Just about four blocks north of Raymond James Stadium, Sheaffer Marine has quietly been building some of the boating industry’s most respected hybrid sportfishing boats for the past 21 years. Ben Sheaffer and his team were among the first builders to design a boat series that was just as effective in-shore as it was off-shore, which is now a standard option among large sportfishing boat manufacturers.
“Making their own mousetrap,” as Sheaffer phrased it, came naturally after the company had spent the previous three decades repairing other company’s watercraft as “The Boat Doctor,” which first opened in 1967. Sheaffer began working for “The Boat Doctor” when he was a high-schooler in the late 1970s; he acquired the company in 1988 and later renamed it Sheaffer Marine. When it came time to design his own line of boats, Sheaffer took what he learned from years of repairing other manufacturers’ work to create a vessel that will last a lifetime.
“We wanted to make a boat that, when you get rid of it, [you’re doing so because] you want a bigger boat or a smaller boat, or you don’t want a boat anymore. You’re not getting rid of it because it’s falling apart,” Sheaffer says. “We wanted to incorporate newer technologies, different materials and newer design but with an old craftsmanship touch and some traditional, classical [aspects], rather than making it look like some space-age thing.”
Though they still do repair work for big-name builders like Grady White and U.S. Marine, Sheaffer estimates that manufacturing of his company’s S240 and S280 makes up 80% of their business. The company has been building essentially the same boat for two decades. It’s a unique model: A versatile family and fishing boat with features and accommodations for use both in-shore and off-shore.
All the boats that have ever born the Sheaffer name are still floating, in areas ranging from the Texas Gulf Coast to the Chesapeake Bay (including hull No. 2, docked at the Tampa Yacht Club). By focusing on a few main points — like solid design, quality materials, relevant features and functions, simple maintenance and repairs, and top-notch service — Sheaffer says they’ve been able to create a loyal, repeat customer base.
“I don’t try to get a customer. I try to keep a customer,” Sheaffer says. “I’d rather you come back 10 times than get 10 new customers.”
When working on repairs, he sometimes has to push back against other manufacturers who would rather appease their customer with a cheap, quick fix to a broken part than a more expensive, but more permanent, solution.
“Different philosophies, but which one is better for the customer — the cheap one, or the one that never breaks again?” Sheaffer says. “It [might] be more expensive for us to fix it today as the boat manufacturer, but that boat owner never has a problem again, and you made a happy customer out of them. That’s our philosophy. It’s not the cheapest way of doing [repairs], but it’s a sure, stronger, better-for-the-customer way of doing it.”

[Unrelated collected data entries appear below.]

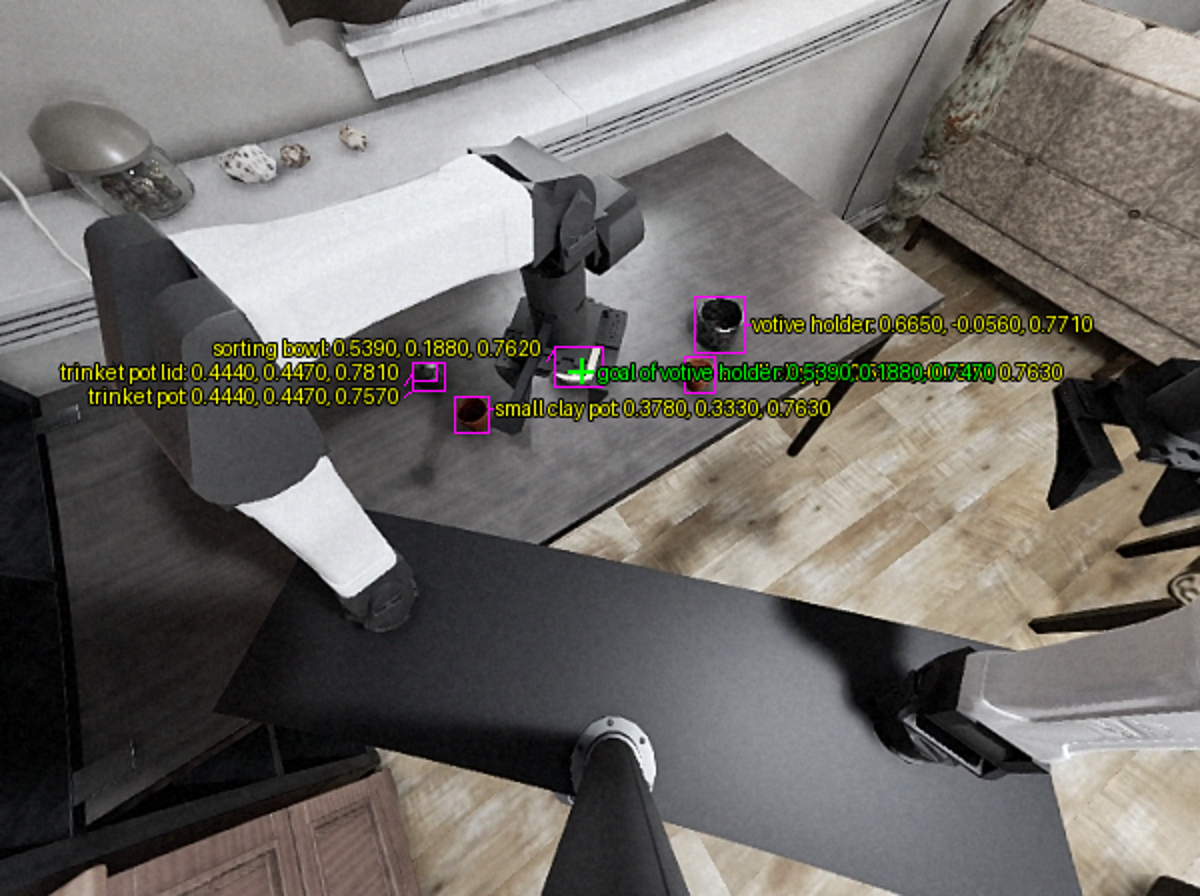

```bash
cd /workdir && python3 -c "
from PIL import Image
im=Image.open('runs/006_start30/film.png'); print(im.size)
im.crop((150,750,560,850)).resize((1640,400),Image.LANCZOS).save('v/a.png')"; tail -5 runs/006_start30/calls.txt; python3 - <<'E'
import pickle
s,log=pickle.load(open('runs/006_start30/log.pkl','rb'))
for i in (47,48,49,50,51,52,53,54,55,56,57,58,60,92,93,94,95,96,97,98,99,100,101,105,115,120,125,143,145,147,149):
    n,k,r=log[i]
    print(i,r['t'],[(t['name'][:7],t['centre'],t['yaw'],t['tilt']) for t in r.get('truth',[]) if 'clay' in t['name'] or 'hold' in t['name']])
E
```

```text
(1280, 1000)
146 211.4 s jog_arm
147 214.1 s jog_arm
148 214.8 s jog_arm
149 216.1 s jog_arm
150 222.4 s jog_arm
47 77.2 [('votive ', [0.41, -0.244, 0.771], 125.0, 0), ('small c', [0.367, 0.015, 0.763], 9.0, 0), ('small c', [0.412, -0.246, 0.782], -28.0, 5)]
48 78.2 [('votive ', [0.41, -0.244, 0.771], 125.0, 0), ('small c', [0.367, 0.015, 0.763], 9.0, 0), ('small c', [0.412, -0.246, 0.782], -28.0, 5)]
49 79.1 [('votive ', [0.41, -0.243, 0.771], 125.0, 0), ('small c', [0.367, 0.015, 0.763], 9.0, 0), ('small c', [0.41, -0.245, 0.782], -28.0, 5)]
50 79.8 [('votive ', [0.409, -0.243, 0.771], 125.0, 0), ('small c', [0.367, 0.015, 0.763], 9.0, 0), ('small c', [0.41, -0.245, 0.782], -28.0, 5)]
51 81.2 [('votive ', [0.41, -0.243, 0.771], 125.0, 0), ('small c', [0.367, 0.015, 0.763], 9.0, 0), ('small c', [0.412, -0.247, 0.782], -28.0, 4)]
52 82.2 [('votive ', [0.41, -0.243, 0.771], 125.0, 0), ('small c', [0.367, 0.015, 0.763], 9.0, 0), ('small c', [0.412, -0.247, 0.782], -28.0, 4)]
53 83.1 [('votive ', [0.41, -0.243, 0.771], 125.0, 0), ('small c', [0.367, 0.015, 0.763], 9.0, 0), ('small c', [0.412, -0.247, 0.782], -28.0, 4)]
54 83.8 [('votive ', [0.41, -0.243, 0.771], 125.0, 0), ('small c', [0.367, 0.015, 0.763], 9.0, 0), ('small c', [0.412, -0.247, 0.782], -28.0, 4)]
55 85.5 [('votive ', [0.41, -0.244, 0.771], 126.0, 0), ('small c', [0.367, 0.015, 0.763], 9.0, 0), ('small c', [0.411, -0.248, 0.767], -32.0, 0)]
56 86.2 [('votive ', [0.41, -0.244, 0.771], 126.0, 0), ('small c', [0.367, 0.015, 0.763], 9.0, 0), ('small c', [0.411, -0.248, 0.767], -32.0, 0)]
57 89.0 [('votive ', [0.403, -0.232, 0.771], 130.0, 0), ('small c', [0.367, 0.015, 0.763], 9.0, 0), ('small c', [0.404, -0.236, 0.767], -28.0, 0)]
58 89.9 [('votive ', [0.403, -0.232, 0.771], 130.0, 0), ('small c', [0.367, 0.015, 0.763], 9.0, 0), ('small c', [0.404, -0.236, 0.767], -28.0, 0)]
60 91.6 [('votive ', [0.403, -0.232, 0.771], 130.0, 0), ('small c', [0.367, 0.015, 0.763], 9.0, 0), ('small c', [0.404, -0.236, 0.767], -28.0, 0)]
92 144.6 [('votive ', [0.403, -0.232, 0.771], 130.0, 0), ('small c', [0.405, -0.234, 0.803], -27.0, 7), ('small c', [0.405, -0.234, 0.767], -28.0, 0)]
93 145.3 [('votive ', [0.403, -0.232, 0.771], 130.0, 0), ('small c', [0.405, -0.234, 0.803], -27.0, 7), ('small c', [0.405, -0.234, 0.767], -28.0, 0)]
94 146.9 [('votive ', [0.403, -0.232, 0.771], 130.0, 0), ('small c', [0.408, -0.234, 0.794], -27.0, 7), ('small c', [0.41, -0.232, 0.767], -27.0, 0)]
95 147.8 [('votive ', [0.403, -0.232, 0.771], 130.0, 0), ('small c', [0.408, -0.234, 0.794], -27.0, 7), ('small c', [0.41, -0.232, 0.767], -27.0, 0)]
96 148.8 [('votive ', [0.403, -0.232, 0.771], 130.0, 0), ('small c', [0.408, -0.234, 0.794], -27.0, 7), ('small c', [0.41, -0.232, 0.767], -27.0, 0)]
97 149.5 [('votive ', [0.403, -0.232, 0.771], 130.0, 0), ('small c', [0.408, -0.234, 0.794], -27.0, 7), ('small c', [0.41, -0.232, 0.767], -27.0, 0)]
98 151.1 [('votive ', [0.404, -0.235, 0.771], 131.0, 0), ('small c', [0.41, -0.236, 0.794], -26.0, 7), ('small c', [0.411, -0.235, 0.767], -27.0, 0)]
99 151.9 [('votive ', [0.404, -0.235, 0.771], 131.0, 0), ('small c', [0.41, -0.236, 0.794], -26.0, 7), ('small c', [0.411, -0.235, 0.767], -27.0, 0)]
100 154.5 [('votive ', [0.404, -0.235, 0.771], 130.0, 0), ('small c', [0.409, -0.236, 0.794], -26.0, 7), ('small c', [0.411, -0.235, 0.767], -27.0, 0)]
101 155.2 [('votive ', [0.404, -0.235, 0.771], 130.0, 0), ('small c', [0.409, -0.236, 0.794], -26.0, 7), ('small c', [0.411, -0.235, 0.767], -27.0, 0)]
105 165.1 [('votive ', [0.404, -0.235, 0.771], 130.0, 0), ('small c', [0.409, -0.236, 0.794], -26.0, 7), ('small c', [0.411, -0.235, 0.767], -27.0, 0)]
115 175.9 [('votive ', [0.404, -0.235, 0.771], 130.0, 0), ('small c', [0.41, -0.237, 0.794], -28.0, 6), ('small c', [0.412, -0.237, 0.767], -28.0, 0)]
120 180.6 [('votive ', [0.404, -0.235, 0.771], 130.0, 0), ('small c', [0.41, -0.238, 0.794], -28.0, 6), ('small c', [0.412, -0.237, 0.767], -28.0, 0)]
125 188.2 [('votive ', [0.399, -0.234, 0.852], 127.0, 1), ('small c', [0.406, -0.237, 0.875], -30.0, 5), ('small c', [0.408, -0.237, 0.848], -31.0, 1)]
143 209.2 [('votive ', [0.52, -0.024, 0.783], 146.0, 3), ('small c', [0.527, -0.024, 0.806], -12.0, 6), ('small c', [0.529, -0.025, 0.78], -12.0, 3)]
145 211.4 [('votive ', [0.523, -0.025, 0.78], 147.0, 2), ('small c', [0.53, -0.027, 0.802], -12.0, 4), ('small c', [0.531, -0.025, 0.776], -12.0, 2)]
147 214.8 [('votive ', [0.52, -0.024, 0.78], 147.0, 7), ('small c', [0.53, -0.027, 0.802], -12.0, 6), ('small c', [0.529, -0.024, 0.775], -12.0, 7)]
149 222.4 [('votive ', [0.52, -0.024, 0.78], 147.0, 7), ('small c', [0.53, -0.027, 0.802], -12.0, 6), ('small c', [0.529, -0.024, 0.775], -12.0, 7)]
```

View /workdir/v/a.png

Beyond just good, old-fashioned, quality work, Sheaffer can point to a couple of keys to the company’s success. For one, their unique location (in the center of Tampa, not on the water) makes it easy for customers and vendors driving or flying in.
“We’ve got the airport. We’ve got the freight company over here. You don’t think of it until you need it or you don’t have it,” Sheaffer says. “We get things pretty timely because of our location.”
But most important, Sheaffer says, is his team. One of his team members began working at The Boat Doctor before Sheaffer himself, and many go back a decade or more. “To be honest with you, if they all got up and said, ‘Ben, go pound sand, we’re out of here,’ it would take me another lifetime to do this,” he says, gesturing to the work around him.
It’s their passion for their craft that makes a Sheaffer Boat, he adds.
“We constantly look for people with passion about the boat,” Sheaffer says. “It’s hard to find, but when we get it, when we have it, it’s awesome.”